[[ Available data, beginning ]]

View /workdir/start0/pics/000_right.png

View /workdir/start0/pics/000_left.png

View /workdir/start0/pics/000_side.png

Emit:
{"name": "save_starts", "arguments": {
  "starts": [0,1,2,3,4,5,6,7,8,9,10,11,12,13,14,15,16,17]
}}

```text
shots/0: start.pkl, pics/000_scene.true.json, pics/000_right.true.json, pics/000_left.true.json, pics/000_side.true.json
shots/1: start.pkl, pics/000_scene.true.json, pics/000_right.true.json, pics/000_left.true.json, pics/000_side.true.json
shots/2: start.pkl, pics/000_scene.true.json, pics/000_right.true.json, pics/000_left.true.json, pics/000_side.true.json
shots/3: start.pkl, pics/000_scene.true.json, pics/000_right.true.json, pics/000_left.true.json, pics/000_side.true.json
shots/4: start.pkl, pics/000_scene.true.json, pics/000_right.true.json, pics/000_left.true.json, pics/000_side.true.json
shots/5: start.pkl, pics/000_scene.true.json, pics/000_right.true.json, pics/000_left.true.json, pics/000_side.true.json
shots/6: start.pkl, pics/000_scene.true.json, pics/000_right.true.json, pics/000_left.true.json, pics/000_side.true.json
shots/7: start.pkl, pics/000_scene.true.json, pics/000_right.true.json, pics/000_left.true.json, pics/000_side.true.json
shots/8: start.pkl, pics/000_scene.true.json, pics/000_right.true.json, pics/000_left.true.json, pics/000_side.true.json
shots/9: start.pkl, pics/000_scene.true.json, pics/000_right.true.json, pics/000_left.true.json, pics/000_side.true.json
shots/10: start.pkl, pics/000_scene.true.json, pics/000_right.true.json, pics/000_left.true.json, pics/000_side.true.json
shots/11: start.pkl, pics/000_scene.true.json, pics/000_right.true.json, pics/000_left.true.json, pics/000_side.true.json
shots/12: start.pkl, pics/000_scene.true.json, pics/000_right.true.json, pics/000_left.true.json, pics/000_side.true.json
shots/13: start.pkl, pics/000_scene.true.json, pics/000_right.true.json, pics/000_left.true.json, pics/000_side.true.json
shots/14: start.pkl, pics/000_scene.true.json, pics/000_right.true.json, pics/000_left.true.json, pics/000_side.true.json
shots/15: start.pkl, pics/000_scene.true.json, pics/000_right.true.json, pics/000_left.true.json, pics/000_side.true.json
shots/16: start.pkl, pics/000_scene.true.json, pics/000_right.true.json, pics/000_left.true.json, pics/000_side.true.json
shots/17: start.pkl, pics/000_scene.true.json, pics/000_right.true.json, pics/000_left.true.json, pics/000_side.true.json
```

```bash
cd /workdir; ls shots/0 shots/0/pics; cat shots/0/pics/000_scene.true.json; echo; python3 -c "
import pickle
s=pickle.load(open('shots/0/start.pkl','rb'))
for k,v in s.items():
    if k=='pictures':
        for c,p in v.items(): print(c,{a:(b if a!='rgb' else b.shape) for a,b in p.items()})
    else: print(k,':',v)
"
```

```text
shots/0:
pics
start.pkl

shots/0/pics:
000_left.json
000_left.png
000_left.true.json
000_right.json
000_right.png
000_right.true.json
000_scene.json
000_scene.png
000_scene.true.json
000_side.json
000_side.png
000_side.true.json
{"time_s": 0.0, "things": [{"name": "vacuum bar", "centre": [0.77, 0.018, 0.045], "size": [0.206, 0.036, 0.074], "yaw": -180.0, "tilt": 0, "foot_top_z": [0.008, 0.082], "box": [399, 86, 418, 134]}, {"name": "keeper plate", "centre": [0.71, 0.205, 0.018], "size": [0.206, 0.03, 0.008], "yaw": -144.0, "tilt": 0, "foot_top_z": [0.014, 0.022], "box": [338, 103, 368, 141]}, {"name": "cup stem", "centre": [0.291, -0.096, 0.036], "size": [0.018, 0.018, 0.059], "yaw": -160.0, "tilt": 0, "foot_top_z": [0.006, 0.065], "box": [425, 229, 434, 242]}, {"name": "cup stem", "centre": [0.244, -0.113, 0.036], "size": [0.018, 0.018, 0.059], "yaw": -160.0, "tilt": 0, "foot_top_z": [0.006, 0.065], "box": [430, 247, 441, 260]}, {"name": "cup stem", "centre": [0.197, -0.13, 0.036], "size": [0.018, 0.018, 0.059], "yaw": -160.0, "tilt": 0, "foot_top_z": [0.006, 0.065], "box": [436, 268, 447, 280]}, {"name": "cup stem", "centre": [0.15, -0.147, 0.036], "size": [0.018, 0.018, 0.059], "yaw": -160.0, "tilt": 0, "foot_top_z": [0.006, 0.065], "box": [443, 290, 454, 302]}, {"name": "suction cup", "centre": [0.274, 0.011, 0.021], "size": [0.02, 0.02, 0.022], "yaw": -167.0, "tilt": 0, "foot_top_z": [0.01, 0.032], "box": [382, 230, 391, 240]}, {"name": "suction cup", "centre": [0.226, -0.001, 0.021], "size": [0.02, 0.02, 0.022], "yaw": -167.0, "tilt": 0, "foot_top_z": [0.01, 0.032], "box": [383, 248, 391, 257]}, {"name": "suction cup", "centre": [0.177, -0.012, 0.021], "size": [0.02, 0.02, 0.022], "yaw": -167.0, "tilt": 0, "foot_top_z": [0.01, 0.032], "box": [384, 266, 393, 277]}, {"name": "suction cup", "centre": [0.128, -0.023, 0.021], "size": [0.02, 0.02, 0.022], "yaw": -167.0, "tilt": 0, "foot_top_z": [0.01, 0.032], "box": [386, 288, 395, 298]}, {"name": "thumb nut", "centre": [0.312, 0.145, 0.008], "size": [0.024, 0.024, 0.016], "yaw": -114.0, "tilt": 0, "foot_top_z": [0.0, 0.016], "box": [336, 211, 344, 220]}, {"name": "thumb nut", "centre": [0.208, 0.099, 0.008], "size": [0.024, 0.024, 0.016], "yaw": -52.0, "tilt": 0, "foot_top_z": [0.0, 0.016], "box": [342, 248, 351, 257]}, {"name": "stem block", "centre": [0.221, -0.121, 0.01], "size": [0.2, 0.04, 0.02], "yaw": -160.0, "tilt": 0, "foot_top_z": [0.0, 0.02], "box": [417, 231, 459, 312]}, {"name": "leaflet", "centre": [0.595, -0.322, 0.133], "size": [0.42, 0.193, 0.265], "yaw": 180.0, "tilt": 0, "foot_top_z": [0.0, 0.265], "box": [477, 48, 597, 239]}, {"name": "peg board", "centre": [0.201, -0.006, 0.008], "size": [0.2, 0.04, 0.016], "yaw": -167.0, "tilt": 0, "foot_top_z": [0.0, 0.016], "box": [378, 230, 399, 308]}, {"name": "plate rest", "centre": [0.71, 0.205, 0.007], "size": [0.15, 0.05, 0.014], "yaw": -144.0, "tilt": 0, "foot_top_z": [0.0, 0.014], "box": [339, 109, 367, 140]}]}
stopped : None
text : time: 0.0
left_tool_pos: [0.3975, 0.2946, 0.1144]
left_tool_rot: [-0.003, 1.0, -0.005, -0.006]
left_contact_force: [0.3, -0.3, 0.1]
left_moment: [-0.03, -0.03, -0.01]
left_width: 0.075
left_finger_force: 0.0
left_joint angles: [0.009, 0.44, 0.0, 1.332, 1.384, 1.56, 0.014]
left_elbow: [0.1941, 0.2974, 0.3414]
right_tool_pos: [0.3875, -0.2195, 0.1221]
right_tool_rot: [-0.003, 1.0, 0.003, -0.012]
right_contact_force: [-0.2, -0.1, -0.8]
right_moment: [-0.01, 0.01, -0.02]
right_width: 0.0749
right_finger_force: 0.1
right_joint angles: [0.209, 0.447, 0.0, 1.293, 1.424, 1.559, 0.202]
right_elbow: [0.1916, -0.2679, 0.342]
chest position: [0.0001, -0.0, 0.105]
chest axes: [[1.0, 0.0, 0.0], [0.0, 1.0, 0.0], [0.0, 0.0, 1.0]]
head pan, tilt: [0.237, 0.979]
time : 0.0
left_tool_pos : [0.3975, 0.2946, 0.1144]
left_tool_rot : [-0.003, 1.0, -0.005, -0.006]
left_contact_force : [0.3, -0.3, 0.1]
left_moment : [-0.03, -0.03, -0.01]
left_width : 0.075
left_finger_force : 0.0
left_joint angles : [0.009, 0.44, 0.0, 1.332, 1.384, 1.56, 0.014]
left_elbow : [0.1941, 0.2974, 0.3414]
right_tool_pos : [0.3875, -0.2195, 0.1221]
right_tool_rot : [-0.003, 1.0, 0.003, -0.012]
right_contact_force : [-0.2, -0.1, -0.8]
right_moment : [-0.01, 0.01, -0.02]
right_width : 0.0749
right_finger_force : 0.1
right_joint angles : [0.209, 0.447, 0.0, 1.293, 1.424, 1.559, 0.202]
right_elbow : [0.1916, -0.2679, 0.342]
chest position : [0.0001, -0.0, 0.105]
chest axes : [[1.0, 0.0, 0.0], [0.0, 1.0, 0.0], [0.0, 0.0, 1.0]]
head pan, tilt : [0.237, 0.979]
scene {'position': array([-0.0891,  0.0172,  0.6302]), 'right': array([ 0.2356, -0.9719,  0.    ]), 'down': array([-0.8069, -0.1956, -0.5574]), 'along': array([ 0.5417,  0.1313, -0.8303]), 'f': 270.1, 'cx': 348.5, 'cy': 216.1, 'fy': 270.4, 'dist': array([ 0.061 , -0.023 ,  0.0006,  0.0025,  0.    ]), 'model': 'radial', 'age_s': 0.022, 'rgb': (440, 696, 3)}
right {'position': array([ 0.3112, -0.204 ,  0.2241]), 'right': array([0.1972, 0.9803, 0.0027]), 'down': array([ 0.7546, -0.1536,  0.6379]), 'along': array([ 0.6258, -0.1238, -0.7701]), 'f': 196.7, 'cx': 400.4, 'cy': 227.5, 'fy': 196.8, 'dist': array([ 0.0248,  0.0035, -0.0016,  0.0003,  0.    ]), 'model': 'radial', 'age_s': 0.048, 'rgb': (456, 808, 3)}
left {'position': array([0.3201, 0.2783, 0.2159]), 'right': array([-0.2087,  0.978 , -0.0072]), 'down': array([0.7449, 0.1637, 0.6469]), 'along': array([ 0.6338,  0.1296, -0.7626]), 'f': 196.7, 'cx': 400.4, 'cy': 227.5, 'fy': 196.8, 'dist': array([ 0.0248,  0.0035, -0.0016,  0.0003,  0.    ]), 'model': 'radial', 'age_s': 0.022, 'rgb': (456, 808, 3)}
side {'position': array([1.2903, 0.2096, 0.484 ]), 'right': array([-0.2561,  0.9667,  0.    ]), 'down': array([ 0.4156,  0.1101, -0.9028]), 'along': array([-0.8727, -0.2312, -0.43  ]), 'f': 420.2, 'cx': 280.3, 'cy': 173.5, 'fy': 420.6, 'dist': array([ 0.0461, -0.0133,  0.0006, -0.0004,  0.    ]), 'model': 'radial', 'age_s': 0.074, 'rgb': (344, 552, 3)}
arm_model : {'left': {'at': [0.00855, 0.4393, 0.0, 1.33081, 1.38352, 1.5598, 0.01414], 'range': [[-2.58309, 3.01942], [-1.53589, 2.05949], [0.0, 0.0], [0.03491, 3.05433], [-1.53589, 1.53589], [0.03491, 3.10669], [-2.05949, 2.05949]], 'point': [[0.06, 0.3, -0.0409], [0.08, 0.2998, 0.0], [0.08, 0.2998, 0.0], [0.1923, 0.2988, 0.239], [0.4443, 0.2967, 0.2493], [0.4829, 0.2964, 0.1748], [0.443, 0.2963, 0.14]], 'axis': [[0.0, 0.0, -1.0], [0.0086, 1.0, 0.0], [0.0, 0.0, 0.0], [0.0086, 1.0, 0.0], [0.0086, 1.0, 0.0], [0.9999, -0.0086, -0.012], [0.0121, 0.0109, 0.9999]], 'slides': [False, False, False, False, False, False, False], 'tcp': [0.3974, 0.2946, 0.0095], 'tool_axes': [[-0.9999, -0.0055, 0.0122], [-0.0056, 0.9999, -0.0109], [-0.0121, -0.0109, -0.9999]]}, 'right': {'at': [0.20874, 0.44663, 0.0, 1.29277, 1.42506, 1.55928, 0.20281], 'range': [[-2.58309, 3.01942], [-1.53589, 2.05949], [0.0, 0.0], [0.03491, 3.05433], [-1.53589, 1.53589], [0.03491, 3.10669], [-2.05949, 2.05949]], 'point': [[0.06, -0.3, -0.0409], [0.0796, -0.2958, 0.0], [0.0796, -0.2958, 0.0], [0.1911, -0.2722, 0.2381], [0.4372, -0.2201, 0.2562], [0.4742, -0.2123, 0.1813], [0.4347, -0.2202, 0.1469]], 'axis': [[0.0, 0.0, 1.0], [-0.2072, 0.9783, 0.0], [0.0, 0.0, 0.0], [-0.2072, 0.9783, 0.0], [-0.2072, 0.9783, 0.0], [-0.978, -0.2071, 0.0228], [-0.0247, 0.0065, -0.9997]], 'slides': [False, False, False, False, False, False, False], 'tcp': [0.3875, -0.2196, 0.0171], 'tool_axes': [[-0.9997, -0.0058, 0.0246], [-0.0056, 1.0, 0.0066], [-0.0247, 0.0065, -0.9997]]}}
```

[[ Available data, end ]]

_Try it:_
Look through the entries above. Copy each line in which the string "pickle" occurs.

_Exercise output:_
import pickle
s=pickle.load(open('shots/0/start.pkl','rb'))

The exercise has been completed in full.